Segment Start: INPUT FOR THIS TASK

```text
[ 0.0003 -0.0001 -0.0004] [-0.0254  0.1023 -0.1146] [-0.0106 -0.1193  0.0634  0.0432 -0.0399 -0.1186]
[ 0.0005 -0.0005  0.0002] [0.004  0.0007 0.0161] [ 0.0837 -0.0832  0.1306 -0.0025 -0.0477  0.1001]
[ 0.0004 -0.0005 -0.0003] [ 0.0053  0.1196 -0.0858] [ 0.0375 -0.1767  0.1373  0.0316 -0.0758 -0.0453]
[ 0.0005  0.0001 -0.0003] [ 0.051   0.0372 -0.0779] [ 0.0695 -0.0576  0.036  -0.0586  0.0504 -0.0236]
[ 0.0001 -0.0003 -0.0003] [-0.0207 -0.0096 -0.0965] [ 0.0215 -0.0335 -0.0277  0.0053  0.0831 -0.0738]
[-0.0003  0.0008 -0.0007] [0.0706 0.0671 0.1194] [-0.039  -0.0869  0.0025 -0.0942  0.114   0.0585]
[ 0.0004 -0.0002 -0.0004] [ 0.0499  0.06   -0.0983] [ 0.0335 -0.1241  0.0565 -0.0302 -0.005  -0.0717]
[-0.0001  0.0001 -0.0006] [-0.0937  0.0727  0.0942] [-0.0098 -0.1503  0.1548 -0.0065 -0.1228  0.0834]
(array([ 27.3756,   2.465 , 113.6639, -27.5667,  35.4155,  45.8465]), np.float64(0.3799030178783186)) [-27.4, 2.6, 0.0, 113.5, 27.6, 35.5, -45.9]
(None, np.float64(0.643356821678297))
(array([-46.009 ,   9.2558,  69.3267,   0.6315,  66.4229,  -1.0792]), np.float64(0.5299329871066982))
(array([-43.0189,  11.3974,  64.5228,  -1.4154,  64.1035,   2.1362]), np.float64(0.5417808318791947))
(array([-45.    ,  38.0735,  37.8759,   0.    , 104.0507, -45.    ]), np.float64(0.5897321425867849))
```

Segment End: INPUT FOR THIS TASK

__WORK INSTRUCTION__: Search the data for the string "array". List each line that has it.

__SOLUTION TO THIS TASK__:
(array([ 27.3756,   2.465 , 113.6639, -27.5667,  35.4155,  45.8465]), np.float64(0.3799030178783186)) [-27.4, 2.6, 0.0, 113.5, 27.6, 35.5, -45.9]
(array([-46.009 ,   9.2558,  69.3267,   0.6315,  66.4229,  -1.0792]), np.float64(0.5299329871066982))
(array([-43.0189,  11.3974,  64.5228,  -1.4154,  64.1035,   2.1362]), np.float64(0.5417808318791947))
(array([-45.    ,  38.0735,  37.8759,   0.    , 104.0507, -45.    ]), np.float64(0.5897321425867849))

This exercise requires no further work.